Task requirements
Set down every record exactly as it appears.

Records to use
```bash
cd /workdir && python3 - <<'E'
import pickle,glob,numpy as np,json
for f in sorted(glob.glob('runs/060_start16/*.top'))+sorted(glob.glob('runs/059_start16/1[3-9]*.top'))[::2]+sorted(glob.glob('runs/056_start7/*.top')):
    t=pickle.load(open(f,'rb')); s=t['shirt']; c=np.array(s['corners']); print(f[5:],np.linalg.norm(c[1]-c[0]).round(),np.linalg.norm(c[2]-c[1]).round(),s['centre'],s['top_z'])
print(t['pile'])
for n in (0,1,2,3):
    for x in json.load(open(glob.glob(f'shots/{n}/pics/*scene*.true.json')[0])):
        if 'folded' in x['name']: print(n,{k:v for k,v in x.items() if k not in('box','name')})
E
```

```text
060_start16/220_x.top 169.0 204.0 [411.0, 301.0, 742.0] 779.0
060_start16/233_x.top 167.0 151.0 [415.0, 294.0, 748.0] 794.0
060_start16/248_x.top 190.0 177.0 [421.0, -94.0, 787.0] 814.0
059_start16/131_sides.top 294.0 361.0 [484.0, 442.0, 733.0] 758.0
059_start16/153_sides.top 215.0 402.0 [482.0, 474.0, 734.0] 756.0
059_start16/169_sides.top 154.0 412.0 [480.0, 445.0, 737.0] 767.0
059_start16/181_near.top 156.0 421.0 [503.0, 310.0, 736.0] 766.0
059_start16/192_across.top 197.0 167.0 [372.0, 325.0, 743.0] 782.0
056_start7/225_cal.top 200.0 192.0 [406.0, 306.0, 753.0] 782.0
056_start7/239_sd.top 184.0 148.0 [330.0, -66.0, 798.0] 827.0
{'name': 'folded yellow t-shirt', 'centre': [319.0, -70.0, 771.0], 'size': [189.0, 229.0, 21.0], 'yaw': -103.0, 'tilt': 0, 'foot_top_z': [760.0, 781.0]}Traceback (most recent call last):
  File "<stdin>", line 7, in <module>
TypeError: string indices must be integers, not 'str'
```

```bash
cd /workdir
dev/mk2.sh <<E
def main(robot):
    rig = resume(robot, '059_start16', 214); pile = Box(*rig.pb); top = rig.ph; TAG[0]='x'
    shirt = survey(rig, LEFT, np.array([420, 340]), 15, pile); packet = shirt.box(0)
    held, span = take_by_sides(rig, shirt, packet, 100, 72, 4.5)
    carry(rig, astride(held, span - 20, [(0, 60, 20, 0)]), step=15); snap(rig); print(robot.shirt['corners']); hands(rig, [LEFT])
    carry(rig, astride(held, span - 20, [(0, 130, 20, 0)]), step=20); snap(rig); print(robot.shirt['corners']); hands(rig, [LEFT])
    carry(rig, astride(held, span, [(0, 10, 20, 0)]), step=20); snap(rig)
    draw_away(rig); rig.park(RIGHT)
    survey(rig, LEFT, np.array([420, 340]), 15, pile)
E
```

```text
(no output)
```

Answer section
```bash
cd /workdir && python3 - <<'E'
import pickle,glob,numpy as np,json
for f in sorted(glob.glob('runs/060_start16/*.top'))+sorted(glob.glob('runs/059_start16/1[3-9]*.top'))[::2]+sorted(glob.glob('runs/056_start7/*.top')):
    t=pickle.load(open(f,'rb')); s=t['shirt']; c=np.array(s['corners']); print(f[5:],np.linalg.norm(c[1]-c[0]).round(),np.linalg.norm(c[2]-c[1]).round(),s['centre'],s['top_z'])
print(t['pile'])
for n in (0,1,2,3):
    for x in json.load(open(glob.glob(f'shots/{n}/pics/*scene*.true.json')[0])):
        if 'folded' in x['name']: print(n,{k:v for k,v in x.items() if k not in('box','name')})
E
```

```text
060_start16/220_x.top 169.0 204.0 [411.0, 301.0, 742.0] 779.0
060_start16/233_x.top 167.0 151.0 [415.0, 294.0, 748.0] 794.0
060_start16/248_x.top 190.0 177.0 [421.0, -94.0, 787.0] 814.0
059_start16/131_sides.top 294.0 361.0 [484.0, 442.0, 733.0] 758.0
059_start16/153_sides.top 215.0 402.0 [482.0, 474.0, 734.0] 756.0
059_start16/169_sides.top 154.0 412.0 [480.0, 445.0, 737.0] 767.0
059_start16/181_near.top 156.0 421.0 [503.0, 310.0, 736.0] 766.0
059_start16/192_across.top 197.0 167.0 [372.0, 325.0, 743.0] 782.0
056_start7/225_cal.top 200.0 192.0 [406.0, 306.0, 753.0] 782.0
056_start7/239_sd.top 184.0 148.0 [330.0, -66.0, 798.0] 827.0
{'name': 'folded yellow t-shirt', 'centre': [319.0, -70.0, 771.0], 'size': [189.0, 229.0, 21.0], 'yaw': -103.0, 'tilt': 0, 'foot_top_z': [760.0, 781.0]}Traceback (most recent call last):
  File "<stdin>", line 7, in <module>
TypeError: string indices must be integers, not 'str'
```

```bash
cd /workdir
dev/mk2.sh <<E
def main(robot):
    rig = resume(robot, '059_start16', 214); pile = Box(*rig.pb); top = rig.ph; TAG[0]='x'
    shirt = survey(rig, LEFT, np.array([420, 340]), 15, pile); packet = shirt.box(0)
    held, span = take_by_sides(rig, shirt, packet, 100, 72, 4.5)
    carry(rig, astride(held, span - 20, [(0, 60, 20, 0)]), step=15); snap(rig); print(robot.shirt['corners']); hands(rig, [LEFT])
    carry(rig, astride(held, span - 20, [(0, 130, 20, 0)]), step=20); snap(rig); print(robot.shirt['corners']); hands(rig, [LEFT])
    carry(rig, astride(held, span, [(0, 10, 20, 0)]), step=20); snap(rig)
    draw_away(rig); rig.park(RIGHT)
    survey(rig, LEFT, np.array([420, 340]), 15, pile)
E
```

```text
(no output)
```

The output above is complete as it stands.